Abandoné el recinto y de regreso a Madrid, con la cruz todavía visible en lo alto del risco de la Nava, pensé en qué hacer con el Valle de los Caídos. Dejarlo como un lugar de memoria y enseñarles a quienes lo quieran oír o leer que los restos del general que lo mandó construir reposan allí desde el 23 de noviembre de 1975, como él había previsto y soñado, bajo una losa de granito, detrás del altar mayor de la cripta, enfrente de la tumba de José Antonio. Franco ideó el monumento, y así se hizo, para inmortalizar su victoria en la Guerra Civil y honrar sólo a los muertos de su bando, aunque se montara después la farsa de trasladar también allí los restos de algunos "rojos" muertos o asesinados durante esa guerra.
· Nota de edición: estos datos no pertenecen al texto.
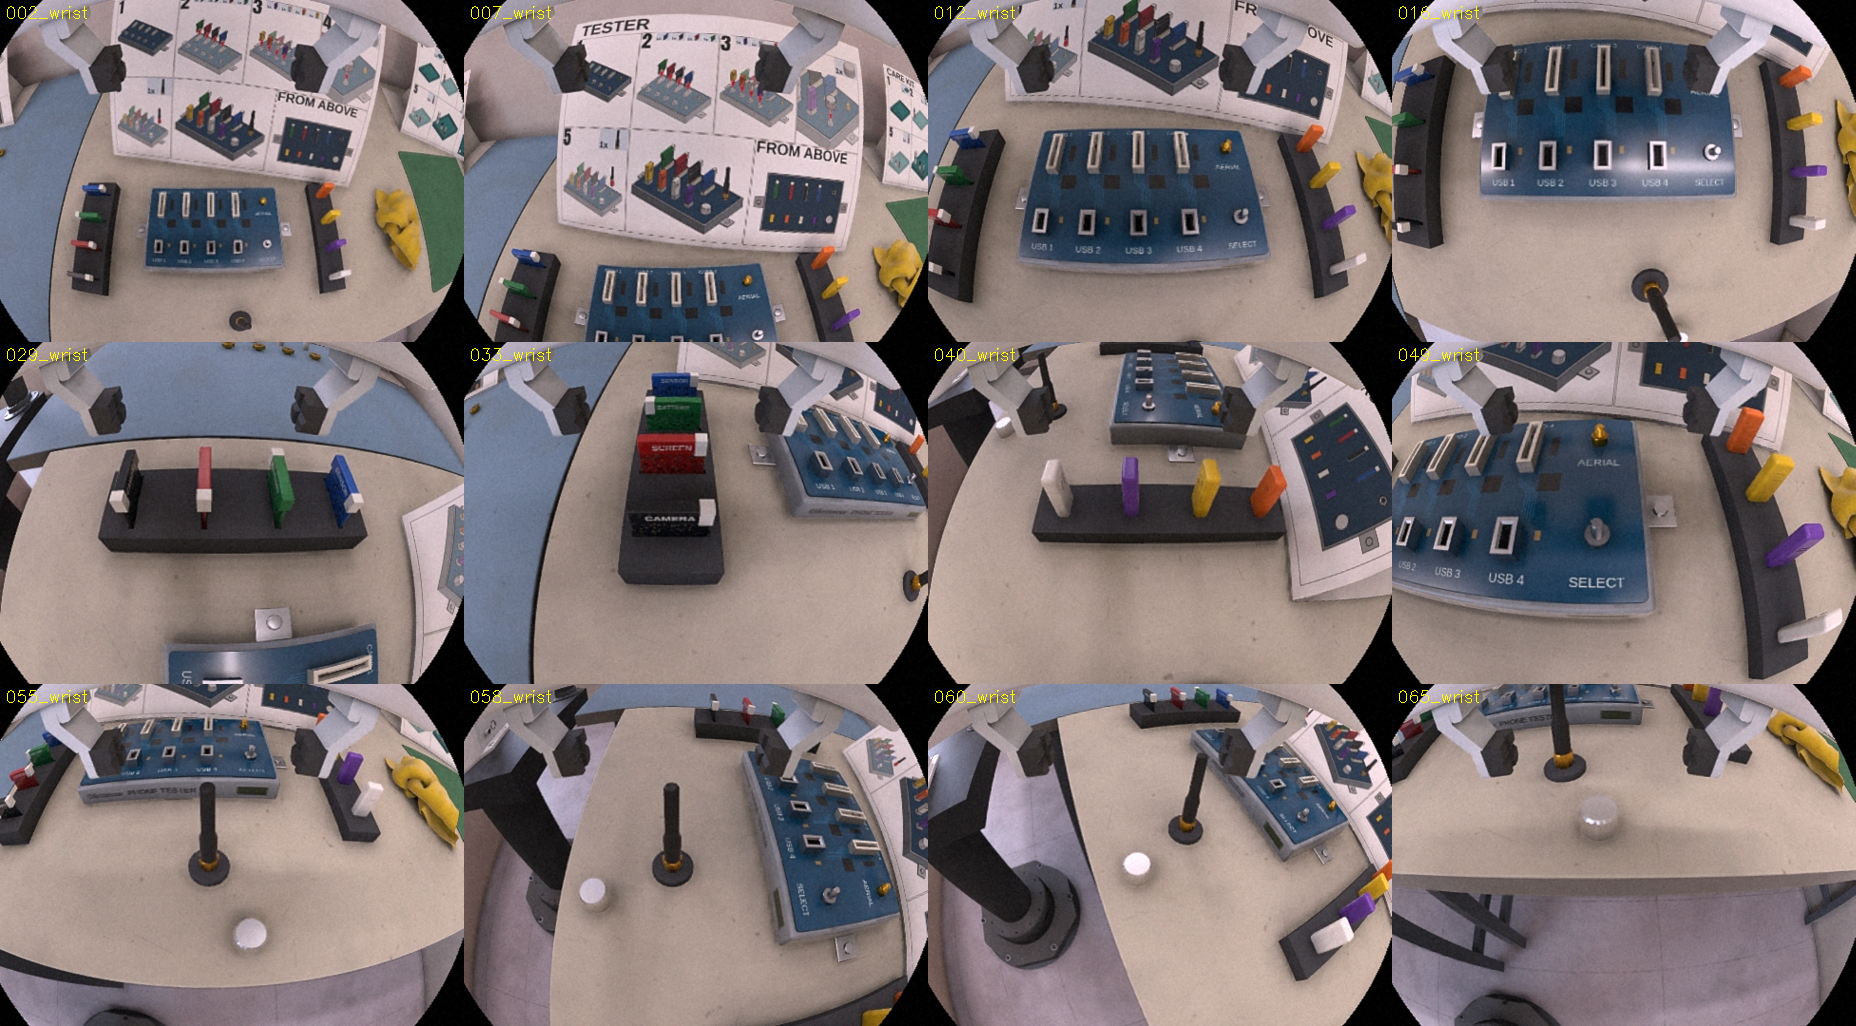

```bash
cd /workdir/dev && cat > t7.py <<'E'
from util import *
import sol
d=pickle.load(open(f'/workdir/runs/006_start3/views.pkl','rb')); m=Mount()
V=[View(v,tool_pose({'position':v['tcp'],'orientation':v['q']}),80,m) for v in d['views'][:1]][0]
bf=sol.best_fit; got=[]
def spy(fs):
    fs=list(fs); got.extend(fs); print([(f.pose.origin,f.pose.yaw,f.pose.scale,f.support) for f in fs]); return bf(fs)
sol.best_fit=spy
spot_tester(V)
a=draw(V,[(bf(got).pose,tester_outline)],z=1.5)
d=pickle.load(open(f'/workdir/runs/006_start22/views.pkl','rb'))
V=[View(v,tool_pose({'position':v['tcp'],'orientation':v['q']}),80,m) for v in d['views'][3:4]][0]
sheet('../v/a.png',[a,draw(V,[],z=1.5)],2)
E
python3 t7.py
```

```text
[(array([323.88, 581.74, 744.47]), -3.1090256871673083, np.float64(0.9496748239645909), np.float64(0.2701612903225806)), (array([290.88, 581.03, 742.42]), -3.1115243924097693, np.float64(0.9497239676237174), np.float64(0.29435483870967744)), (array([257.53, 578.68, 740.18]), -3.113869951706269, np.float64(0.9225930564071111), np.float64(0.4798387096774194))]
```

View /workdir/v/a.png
También les enseñaría que, acabada ya la guerra, mientras se construyó ese monumento, "símbolo de paz", Franco presidió una dictadura que ejecutó a no menos de cincuenta mil personas y dejó morir en las cárceles a varios miles más de hambre y enfermedad, convirtiendo a la violencia en una parte integral de la formación de su Estado. Y recordaría, en el recinto ideal para recordarlo, que la Iglesia Católica, recuperados sus privilegios y su monopolio religioso tras la guerra, se mostró gozosa, inquisitorial, omnipresente y todopoderosa al lado de su Caudillo. Eso representa el Valle de los Caídos, la espada y la cruz unidas por el pacto de sangre forjado en la guerra y consolidado por los largos años de victoria.
Julián Casanova es catedrático de Historia Contemporánea de la Universidad de Zaragoza.
Publicado en EL PAÍS, 20 de noviembre de 2007, página 33.